Cancer Immunotherapy Trials Network 12: Pembrolizumab in HIV-Associated Kaposi Sarcoma

Mené sur 32 hommes atteints d'un sarcome de Kaposi associé à une infection par le VIH et de stade avancé, cet essai multicentrique de phase I évalue l'efficacité, du point de vue du taux de réponse, et la toxicité du pembrolizumab

Journal of Clinical Oncology, sous presse, 2024, résumé

Résumé en anglais

PURPOSE: Cancer Immunotherapy Trials Network 12 demonstrated safety of pembrolizumab in treating advanced cancer in people with HIV. Here, we report results of the Kaposi sarcoma (KS) cohort.

METHODS: In this multicenter phase I trial, we enrolled participants with HIV-associated KS on antiretroviral therapy with CD4+ ≥50 cells/μL and HIV plasma RNA <200 copies/mL. Pembrolizumab 200 mg intravenously was administered once every 3 weeks for up to 35 cycles. The primary end point was safety, and the secondary end point was KS response by modified AIDS Clinical Trials Group Criteria.
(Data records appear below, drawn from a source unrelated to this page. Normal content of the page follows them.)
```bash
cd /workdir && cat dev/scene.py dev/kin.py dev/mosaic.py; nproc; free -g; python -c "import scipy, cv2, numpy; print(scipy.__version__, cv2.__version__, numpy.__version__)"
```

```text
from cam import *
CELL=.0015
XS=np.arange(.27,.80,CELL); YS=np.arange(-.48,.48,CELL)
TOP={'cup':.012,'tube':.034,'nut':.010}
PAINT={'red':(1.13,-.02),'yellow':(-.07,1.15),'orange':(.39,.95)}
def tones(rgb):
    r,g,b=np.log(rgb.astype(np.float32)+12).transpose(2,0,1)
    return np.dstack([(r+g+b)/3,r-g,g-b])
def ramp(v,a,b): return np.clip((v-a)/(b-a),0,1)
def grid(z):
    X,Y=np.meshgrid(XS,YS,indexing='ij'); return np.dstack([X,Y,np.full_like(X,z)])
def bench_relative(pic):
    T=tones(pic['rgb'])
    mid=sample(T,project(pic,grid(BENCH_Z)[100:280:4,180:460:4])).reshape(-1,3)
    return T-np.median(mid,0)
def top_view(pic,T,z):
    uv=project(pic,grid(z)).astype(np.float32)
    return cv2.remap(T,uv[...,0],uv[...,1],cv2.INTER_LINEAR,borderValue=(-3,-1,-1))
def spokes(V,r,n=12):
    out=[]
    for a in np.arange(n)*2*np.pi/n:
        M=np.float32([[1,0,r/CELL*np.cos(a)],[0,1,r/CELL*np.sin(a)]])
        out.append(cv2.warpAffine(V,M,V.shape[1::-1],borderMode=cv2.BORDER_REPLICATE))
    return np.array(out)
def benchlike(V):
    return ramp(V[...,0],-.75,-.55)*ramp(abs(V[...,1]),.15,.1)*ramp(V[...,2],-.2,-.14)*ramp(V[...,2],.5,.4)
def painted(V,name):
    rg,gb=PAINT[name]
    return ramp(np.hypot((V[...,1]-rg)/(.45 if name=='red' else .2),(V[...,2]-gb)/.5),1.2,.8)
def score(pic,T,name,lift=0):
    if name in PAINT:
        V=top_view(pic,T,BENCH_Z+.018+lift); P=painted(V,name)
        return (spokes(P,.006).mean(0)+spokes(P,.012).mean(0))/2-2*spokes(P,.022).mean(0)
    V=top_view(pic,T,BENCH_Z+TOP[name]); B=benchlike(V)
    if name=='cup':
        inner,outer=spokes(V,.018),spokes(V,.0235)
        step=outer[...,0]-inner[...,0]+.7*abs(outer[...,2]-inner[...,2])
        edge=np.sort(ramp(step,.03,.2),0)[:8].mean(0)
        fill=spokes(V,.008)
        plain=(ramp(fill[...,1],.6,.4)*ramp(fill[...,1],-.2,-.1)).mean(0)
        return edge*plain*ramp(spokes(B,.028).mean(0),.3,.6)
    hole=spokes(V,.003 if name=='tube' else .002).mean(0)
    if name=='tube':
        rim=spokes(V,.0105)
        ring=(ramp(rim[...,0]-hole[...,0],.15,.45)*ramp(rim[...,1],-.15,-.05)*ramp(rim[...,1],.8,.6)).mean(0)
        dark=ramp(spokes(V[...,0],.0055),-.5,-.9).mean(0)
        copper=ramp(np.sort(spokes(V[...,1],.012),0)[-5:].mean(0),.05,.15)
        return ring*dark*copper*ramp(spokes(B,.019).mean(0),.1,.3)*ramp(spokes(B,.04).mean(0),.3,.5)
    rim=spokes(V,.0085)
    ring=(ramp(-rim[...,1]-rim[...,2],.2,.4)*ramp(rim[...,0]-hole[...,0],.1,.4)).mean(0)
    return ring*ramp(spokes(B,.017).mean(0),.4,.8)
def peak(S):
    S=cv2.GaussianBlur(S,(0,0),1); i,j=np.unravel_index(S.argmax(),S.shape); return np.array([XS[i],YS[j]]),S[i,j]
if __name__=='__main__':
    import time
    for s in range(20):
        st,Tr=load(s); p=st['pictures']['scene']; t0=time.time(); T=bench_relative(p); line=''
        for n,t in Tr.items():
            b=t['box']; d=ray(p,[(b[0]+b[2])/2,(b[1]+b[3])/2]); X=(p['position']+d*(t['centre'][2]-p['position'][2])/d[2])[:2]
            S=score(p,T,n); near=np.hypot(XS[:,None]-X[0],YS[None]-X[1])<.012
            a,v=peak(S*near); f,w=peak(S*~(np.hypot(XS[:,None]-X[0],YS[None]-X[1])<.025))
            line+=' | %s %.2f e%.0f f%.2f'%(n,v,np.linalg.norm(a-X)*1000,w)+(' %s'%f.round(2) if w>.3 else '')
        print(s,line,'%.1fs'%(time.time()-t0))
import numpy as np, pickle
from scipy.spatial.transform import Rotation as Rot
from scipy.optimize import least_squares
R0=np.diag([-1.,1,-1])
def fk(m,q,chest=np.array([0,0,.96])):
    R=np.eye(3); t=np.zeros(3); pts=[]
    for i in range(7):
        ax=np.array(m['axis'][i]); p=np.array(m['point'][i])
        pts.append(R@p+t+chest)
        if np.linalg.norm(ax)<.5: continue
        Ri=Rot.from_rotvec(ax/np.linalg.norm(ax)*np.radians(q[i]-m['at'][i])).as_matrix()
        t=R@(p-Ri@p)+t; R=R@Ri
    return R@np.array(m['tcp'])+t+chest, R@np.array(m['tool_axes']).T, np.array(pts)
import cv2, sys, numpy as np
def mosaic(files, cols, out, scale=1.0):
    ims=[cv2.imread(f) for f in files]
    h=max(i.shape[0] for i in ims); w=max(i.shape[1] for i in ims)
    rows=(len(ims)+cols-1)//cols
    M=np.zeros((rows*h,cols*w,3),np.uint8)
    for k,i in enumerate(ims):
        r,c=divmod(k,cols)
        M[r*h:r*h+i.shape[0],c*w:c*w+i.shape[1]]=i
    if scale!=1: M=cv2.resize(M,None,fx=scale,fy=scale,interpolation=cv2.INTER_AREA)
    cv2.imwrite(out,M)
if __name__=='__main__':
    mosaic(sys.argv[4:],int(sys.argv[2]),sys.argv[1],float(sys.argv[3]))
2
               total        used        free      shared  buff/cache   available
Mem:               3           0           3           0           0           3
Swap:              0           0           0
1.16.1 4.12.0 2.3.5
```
RESULTS: Thirty-two cisgender men enrolled with baseline median CD4+ T-cell count of 274 cells/µL. All but nine participants had received previous systemic KS therapy. Participants received a median of 11 cycles of pembrolizumab (range, 1-35). Sixty-six percent had grade ≥1 treatment-emergent adverse events, including one death from polyclonal KS herpesvirus–related B-cell lymphoproliferation. Thirty-one percent had ≥one immune-mediated AEs (imAEs) with 25% requiring systemic steroids. In 29 participants with evaluable KS, the overall response rate (ORR) was 62.1% (95% CI, 42.3 to 79.3) and did not differ by CD4+ T-cell count. ORR in the eight participants with evaluable disease without previous KS therapy was 87.5% (95% CI, 47.3 to 99.7). Median duration of response (DOR) was not reached, and the Kaplan-Meier estimate of DOR of ≥12 months was 92.3% (95% CI, 56.6 to 98.8). Median progression-free survival was 28.2 months (95% CI, 4.2 to noncalculable).

CONCLUSION: Pembrolizumab yielded a high rate of durable responses in HIV-associated KS. imAEs were successfully managed with standard guidelines. Phase I study CITN12: pembrolizumab in HIV+ Kaposi sarcoma is safe, durable responses in 62% of patients.